Она надеялась получить хоть несколько поощрительных откликов в прессе. Этого было бы достаточно, чтобы придать ей сил писать дальше. Однако все произошло совсем иначе. Поначалу критики не упоминали о книжке ни словом. Но о ней заговорили распространители, книготорговцы, словно само собой появилось второе издание, и только тогда зашевелились журналисты. Первая серьезная статья появилась в «Републике» за подписью Паолы Дзануттини. Дальше — больше, успех стал накатывать волнами, причем каждая следующая волна набегала независимо от предыдущей: радиопередачи, еще куча статей и даже телешоу с Маурицио Констанцо. К весне книга вошла в список бестселлеров, правда, заняла в нем последнюю позицию, но все же… В течение лета ее рейтинг медленно, но верно повышался, пока наконец она не вышла на первое место — невероятно! В тоне критиков появилась сдержанность: да, чудная книжечка для легкого чтения, но всего лишь забава на одно лето. Однако летняя забава превратилась в «лучшую книгу осени», потом в «отличный подарок к Рождеству». В феррарской школе, где работала Орнелла, давно знали, что она что-то там пишет. Некоторые коллеги расценивали эту прихоть как предосудительное желание считать себя выше других. Но публичное признание все встретили с горячим восторгом, как будто порочное двуличие, которое якобы таилось в писании в стол, под лучами славы вдруг превращалось в чистейшую искренность. Мать и брат, Франческо, сначала обиделись за то, что она ничего не говорила им о своем сочинительстве, но быстро простили ее, когда пришел шумный успех, тем более что ничего бросающего тень на семейство в книге не было.

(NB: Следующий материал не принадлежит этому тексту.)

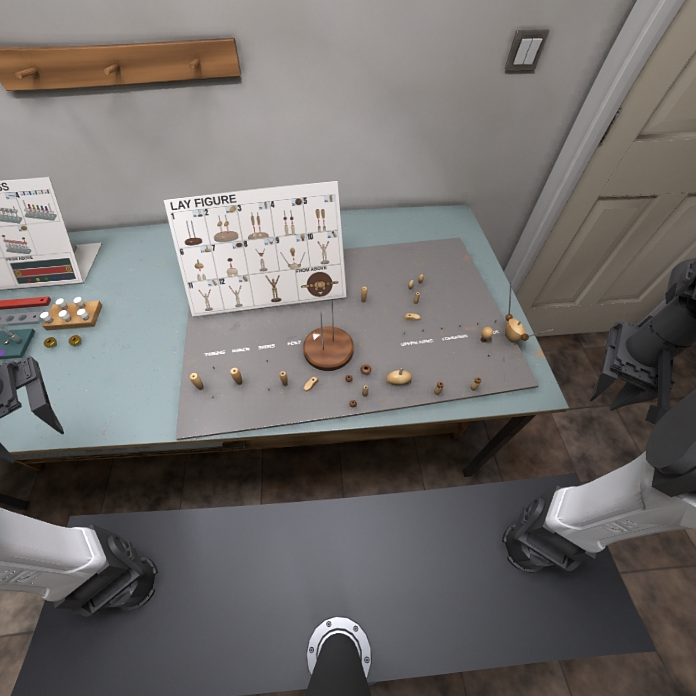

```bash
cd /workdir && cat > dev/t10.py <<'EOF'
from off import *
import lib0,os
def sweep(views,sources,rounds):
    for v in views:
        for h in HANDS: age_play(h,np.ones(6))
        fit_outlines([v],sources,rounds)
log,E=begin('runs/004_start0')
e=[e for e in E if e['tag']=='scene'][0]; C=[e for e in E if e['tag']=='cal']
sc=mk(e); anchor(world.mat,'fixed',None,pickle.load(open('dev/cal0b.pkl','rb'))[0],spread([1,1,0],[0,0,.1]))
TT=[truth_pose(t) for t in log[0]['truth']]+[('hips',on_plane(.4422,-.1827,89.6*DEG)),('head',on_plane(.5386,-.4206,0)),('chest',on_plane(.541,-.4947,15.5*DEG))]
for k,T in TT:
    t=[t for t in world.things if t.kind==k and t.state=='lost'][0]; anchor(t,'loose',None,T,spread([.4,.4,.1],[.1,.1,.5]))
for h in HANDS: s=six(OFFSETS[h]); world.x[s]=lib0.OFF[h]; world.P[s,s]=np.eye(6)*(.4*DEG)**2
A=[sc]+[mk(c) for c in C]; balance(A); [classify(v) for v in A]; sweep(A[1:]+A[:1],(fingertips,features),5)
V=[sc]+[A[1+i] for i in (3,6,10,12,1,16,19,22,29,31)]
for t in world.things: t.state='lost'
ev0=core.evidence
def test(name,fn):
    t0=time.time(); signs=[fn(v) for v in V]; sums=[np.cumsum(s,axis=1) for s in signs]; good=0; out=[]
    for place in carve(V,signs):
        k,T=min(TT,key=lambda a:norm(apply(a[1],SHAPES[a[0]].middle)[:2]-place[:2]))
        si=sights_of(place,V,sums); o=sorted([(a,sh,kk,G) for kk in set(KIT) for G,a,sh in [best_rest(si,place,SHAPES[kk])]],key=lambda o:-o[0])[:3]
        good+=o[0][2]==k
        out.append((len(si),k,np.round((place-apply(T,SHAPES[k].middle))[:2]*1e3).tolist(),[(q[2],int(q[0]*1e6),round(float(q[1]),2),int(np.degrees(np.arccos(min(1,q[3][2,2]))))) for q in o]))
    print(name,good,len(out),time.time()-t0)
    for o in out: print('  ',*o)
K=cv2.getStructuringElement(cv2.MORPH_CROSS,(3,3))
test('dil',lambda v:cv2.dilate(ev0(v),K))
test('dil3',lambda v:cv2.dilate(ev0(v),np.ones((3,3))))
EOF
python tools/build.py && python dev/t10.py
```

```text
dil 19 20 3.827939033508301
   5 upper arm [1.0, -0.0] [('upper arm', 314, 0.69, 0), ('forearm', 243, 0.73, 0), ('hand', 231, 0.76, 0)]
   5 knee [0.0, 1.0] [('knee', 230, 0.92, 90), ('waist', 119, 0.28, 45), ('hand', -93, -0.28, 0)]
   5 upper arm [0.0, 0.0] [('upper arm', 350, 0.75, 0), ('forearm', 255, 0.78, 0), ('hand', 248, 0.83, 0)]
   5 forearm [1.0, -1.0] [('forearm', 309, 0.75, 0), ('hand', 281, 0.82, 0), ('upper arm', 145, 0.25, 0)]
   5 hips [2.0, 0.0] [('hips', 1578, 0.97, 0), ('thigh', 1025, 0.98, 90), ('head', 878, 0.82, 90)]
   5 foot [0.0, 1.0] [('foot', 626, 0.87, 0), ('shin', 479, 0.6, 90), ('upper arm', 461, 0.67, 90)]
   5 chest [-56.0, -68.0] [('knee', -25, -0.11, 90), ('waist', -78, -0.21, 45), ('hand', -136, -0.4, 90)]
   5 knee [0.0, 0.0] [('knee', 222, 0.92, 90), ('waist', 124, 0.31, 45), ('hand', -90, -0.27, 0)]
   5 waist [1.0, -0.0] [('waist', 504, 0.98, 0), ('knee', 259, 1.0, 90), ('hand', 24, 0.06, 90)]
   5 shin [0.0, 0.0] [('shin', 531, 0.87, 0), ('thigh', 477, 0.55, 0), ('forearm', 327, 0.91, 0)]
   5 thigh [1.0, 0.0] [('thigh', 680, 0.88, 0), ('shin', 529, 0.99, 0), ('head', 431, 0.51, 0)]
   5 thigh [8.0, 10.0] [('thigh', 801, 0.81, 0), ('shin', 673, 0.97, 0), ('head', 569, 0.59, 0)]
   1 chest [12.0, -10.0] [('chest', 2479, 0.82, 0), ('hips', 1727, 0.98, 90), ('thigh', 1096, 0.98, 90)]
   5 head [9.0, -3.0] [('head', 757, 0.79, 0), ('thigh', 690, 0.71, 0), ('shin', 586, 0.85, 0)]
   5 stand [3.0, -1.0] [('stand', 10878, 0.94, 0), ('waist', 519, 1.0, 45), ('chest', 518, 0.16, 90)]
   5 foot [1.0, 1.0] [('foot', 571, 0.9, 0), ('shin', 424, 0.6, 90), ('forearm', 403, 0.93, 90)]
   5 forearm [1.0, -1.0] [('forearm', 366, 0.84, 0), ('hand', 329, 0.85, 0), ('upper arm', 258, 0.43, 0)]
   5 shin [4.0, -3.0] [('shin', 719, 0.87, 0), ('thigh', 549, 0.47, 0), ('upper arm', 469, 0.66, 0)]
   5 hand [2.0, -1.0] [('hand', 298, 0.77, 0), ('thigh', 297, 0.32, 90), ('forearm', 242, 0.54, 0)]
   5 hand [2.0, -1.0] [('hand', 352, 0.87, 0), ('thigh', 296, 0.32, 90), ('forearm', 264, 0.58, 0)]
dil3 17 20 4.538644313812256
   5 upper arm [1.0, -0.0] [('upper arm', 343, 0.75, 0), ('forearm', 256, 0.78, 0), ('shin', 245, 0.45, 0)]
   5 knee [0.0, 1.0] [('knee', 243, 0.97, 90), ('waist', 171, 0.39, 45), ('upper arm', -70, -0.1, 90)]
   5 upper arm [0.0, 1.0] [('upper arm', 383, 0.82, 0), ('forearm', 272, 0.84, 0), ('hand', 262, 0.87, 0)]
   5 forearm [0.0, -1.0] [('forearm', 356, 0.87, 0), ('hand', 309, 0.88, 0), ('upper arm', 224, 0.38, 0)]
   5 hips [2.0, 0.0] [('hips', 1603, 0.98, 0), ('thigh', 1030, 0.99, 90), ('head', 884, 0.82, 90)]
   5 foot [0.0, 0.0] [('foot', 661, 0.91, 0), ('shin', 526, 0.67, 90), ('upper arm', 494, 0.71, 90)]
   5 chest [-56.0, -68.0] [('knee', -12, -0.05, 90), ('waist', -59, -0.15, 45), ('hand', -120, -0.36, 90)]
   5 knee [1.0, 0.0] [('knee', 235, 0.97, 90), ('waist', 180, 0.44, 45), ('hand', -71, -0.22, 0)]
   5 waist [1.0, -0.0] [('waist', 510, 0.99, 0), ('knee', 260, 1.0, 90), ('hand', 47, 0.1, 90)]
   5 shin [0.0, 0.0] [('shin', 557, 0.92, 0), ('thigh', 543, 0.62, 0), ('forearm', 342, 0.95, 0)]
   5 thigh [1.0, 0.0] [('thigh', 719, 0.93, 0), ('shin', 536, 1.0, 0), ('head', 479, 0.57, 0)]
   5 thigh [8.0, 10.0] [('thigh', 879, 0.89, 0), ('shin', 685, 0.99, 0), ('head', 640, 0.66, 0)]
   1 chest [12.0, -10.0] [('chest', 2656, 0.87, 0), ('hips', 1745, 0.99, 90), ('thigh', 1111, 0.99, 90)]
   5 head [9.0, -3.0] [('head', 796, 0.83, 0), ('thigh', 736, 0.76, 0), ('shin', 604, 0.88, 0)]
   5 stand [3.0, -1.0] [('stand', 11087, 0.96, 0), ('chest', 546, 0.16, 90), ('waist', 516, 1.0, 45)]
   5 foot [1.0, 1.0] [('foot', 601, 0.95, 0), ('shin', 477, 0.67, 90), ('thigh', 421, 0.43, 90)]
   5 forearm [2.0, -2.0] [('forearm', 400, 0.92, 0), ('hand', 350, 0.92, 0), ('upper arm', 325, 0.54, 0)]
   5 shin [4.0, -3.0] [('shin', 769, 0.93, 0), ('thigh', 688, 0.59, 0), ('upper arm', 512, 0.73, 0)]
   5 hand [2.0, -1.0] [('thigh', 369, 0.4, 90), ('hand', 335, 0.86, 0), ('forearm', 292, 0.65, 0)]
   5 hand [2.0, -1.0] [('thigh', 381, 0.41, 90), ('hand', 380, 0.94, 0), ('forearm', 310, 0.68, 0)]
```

На такую популярность Орнелла никак не рассчитывала. Она мечтала о признании в литературных кругах, а получилось так, что ее книга стала чуть ли не общественным явлением. Ей приписывали этику дзен-буддизма, объявляли ее сторонницей модного учения, что подтверждали суждения самих гуру — проповедников счастья. Со всех концов света посыпались контракты на перевод. Так продолжалось целый год, выдержать такую нагрузку было нелегко. Впервые в жизни ей стало дурно на уроке: она почувствовала, что просто не в силах выйти из класса и пройти по коридору. Ни с того ни с сего в привычных местах — в булочной или в кино — у нее могла закружиться голова или ее охватывала безотчетная тревога. Все поздравляли ее с удачей, а она меж тем глотала антидепрессанты. Ее забросали разными приглашениями, и вот она взяла в школе годичный отпуск за свой счет и окунулась в новую жизнь.
Все было так странно. В Италии книгу хвалили, но не касались того, как она написана, то есть самого важного для Орнеллы. Первые отклики просто отмечали новизну самой затеи — воспроизводить вкус пережитого. Утверждали, что это был беспроигрышный ход, а Орнелла посмеивалась, вспоминая, как никто не хотел публиковать рукопись. Потом появились более строгие статьи, их авторы ругали книгу за конформизм, за то, что она убаюкивает читателей, любуясь мелочами и отворачиваясь от серьезных проблем.